Amedé me fixa intensément.
- Tu l'as poussé et il est tombé par terre ?
Flavien leva les yeux au ciel.
- Amedé, tu vois bien que ce sont des enfants qui jouent dans la cour d'école. Tu ne vas quand même pas aller les tuer.
Amedé reprit, plus calme.
- Oui, là je m'énerve peut-être un peu pour rien.
Il planta son regard dans le mien et déclara fièrement :
- Tu l'as poussé et il est tombé par terre. C'est bien, mon arrière-petit-fils. Tu as vengé l'affront. Tu lui as montré qui j'étais à celui l.
J'ajoutai, triomphant :
- Et après, on s'est serré la main et on a fait la paix.
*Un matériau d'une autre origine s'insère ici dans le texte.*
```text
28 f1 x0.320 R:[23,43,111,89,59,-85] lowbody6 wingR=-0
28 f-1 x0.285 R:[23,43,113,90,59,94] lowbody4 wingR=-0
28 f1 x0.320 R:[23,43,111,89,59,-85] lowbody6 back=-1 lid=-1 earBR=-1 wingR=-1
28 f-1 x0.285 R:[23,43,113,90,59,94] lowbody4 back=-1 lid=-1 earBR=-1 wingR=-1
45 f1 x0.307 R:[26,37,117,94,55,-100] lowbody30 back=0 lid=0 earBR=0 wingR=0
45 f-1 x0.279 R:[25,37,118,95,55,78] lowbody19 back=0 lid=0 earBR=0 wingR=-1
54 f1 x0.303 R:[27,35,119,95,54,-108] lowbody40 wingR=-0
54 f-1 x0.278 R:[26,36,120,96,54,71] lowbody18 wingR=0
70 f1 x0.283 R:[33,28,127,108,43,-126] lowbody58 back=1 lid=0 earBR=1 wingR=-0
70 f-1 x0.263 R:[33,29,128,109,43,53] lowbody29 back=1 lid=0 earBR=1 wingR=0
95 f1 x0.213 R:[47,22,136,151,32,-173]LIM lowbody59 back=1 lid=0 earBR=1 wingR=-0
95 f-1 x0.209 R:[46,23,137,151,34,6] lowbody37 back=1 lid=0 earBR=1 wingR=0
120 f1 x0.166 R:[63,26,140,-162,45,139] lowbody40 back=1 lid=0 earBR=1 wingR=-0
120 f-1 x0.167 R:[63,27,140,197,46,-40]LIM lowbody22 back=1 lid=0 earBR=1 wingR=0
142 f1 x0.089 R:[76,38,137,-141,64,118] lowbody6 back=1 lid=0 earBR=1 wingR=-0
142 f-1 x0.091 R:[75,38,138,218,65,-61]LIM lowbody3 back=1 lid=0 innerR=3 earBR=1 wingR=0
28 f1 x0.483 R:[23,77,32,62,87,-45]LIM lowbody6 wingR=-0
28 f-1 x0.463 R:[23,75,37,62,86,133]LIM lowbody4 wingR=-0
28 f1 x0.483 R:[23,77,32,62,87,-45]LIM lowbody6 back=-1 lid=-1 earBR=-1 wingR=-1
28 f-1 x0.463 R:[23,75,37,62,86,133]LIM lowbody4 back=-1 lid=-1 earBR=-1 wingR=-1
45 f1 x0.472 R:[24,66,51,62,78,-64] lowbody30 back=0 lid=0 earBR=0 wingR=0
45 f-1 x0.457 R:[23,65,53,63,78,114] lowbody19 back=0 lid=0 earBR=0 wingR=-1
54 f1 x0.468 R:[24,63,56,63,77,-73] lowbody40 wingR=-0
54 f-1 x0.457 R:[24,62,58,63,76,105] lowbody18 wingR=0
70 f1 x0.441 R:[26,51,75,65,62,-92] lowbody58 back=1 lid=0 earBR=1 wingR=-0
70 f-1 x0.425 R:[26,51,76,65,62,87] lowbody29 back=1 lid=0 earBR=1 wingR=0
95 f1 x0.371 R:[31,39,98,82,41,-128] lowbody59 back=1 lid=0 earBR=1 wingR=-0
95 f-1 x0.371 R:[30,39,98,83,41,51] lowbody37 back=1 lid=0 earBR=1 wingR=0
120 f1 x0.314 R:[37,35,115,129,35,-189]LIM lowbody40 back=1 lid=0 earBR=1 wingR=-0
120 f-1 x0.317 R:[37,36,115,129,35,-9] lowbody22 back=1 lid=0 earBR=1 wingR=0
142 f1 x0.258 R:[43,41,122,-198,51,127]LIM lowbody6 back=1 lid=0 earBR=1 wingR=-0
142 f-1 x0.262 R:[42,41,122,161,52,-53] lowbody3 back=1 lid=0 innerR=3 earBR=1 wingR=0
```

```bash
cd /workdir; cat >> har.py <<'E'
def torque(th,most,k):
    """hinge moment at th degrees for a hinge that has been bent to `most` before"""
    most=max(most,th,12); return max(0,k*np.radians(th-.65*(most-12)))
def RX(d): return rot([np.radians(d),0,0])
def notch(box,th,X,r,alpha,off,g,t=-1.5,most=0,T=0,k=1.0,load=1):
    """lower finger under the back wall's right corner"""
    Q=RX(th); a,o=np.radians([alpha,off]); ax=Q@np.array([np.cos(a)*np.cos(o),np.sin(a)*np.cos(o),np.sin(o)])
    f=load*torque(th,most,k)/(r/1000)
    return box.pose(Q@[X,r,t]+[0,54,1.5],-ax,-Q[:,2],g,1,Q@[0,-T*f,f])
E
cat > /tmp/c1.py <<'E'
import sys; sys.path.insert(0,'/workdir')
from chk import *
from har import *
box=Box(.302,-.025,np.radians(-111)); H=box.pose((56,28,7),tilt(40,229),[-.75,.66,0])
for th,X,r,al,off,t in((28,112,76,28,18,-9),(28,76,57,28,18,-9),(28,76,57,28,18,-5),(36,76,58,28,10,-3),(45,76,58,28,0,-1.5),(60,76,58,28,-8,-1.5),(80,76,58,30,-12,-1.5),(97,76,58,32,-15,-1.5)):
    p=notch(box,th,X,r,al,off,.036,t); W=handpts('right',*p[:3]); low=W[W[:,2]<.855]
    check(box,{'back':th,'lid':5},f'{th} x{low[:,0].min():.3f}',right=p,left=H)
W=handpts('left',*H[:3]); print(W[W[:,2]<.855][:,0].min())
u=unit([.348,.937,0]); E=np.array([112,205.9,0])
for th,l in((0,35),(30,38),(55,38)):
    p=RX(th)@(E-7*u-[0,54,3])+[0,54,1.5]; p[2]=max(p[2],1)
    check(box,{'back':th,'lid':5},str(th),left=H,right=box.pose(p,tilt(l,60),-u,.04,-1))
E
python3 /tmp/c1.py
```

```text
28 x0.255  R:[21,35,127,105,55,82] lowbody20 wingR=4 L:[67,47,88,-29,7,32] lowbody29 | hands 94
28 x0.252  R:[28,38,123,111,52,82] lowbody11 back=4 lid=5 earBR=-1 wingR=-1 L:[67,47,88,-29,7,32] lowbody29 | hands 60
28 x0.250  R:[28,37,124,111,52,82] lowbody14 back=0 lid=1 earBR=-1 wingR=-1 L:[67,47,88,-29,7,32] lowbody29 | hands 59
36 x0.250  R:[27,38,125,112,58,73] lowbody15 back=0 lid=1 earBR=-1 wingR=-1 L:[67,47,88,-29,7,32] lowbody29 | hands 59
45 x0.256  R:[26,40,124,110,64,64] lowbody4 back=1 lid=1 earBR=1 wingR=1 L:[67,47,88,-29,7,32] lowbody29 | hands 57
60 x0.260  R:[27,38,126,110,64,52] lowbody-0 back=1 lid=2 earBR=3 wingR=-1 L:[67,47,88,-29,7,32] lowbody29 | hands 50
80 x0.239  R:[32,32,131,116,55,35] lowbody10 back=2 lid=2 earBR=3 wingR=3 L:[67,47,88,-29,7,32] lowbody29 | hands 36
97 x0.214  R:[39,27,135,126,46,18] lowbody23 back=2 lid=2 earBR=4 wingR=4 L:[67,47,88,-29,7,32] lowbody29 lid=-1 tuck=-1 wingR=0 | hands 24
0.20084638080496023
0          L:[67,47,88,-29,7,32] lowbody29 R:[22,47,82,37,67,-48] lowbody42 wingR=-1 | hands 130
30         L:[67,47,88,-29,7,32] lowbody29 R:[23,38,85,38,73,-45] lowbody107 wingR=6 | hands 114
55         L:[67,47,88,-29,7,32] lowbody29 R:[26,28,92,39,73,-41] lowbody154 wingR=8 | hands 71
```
Un silence glacial s'abattit sur la pièce. Amedé blêmit.
- Tu as fait quoi ?! Tu as serré la main à un Italien ?! Mon propre arrière-petit-fils! ta fait la paix avec un Italien ?!
Il fonça sur moi, en hurlant :
- Tu as trahi la France !!!
Un cri retentit :
- Il va le tuer !
Mon père et mon oncle se levèrent d'un bond et retinrent Eugène par les épaules. La table vacilla, quelques verres s'écrasèrent sur le carrelage. Lentement, ils le poussèrent à s'asseoir, tentant de le calmer.
- Amedé, il ne sait pas ce que tu as fait. Il répète juste ce que les adultes lui ont dit.
Amedé me fixa longuement, avant de soupirer.
- Je viens de me faire ridiculiser par mon propre arrière petit fils de quatre ans.
J'étais acculé contre le frigo, sidéré par le tournant pris par mon histoire.
- Moi, je répète juste ce que ma prof m'a dit...
- Comment elle s'appelle, ta prof ?
Ma tante murmura :
Ne lui dis pas, il va sortir.
Eugène insista.
- Comment elle s'appelle, ta prof ?!
Je finis par céder.
- C'est sœur Thérèse.
- Sœur Thérèse ?! Une religieuse ?! Vous faites élever ma descendance par des religieuses ?!
- Amedé, tu nous as dit que tu croyais en Dieu...
- Oui, moi j'y crois !
- tu n'allais quand même pas me tuer Amedé ? c'était pour rigoler ? demandai je.
Flavien, sarcastique :
- Fais semblant de sourire à ton arrière-petit-fils, Amedé, sinon il va être traumatisé à vie.
Amedé grogna :
- Oui, c'était pour rigoler. Il à l'air courageux celui là, il n'a pas reculé, j'aurai pas aimé tomber sur lui sur un champs de bataille.
- Amedé, tu ne vas pas tuer sœur Thérèse non plus ? demandai je.
- Non je vais pas aller tuer sœur Thérèse, si je m'en vais tuer une religieuse ce coup là je vais vraiment passer pour un lâche.
Je m'avançai vers lui, pris sa jambe entre mes bras et soufflai :
- Amedé, mon arrière-grand-papa...
Il me repoussa, irrité.
- Je ne suis pas ton arrière-grand-papa. Je suis ton arrière-grand-père. Tu ne m'appelles plus jamais comme ça, compris ?
- Amedé, tu vois bien qu'il vaut jouer dit Flavien.